About UC Davis stem cell research
UC Davis has more than 125 basic, translational and clinical faculty members working together on a variety of adult and embryonic stem cell investigations in Davis and Sacramento. On the Sacramento campus, the university is currently constructing a 90,000-square-foot facility that will be home to its new Institute for Regenerative Cures -- a facility supported by the California Institute for Regenerative Medicine (CIRM).
The state's stem cell agency has awarded more than $34 million to researchers at UC Davis to develop stem cell cures.
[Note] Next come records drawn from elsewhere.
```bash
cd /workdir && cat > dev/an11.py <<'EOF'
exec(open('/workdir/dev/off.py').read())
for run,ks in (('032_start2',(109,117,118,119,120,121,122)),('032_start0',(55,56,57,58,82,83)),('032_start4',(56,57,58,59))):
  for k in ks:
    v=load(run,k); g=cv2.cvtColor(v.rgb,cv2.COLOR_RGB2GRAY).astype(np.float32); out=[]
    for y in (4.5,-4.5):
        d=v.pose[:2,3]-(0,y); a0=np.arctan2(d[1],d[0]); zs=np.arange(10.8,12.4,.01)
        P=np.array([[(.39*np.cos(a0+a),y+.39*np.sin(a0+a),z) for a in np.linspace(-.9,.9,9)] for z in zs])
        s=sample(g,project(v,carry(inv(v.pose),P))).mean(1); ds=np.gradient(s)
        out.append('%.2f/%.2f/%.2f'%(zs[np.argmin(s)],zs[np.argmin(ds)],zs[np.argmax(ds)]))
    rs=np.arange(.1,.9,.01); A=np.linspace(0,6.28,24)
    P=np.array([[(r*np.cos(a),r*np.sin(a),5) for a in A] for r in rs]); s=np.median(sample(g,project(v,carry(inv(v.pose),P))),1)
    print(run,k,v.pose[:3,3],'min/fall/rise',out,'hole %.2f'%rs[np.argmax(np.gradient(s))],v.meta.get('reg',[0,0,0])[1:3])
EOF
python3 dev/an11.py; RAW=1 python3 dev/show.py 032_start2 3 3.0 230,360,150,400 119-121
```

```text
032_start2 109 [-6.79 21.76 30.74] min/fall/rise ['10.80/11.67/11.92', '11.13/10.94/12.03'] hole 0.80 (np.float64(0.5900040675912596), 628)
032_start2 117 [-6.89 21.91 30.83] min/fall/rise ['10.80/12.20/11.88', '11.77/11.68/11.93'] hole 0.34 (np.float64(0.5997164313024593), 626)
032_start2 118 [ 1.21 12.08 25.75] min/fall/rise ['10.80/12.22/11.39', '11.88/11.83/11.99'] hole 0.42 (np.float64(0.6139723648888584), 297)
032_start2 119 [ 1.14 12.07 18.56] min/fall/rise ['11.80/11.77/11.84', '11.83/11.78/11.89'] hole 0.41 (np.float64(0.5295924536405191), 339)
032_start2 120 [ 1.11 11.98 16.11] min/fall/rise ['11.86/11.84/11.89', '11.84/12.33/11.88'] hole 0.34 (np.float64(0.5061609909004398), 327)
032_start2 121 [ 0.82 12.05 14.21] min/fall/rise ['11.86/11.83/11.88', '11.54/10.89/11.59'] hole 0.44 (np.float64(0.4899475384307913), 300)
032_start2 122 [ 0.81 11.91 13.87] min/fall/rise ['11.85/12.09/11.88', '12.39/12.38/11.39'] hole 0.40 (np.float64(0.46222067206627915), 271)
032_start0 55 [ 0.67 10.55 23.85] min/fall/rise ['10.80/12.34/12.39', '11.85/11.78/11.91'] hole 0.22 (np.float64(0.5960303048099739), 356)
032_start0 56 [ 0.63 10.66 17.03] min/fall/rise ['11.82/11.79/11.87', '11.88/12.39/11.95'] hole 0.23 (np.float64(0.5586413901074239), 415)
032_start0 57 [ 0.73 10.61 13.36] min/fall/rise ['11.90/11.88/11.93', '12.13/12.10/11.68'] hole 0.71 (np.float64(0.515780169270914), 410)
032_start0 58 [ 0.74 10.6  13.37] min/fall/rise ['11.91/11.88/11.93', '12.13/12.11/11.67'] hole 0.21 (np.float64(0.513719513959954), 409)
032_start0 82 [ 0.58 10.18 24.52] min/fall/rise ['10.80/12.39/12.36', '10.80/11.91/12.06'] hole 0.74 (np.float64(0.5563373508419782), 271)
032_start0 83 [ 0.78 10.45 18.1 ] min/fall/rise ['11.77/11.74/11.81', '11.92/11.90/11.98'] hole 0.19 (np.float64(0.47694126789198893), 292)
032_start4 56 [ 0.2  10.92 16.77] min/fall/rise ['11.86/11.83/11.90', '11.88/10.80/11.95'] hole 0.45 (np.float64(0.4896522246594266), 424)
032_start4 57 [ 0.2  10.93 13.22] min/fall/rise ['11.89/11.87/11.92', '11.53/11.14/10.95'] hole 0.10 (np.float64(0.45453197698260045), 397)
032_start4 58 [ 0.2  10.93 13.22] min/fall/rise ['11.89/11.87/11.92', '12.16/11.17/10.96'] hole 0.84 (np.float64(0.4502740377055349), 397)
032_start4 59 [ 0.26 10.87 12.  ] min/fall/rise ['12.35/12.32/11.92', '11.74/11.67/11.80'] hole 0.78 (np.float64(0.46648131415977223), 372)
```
The grants are designed to expedite the translation and integration of scientific research into discoveries and treatments that benefit society.
UC Davis also has the Translational Human Embryonic Stem Cell Shared Research Facility in Davis, which complements the university's Clinical and Translational Science Center and is supported by CIRM and the National Institutes of Health (NIH).
In 2005, the NIH awarded $6 million to fund a Center of Excellence in Translational Human Stem Cell Research on the Davis campus. One of only two such centers in the nation, it is focused on exploring stem and progenitor cell therapies for the treatment of childhood diseases.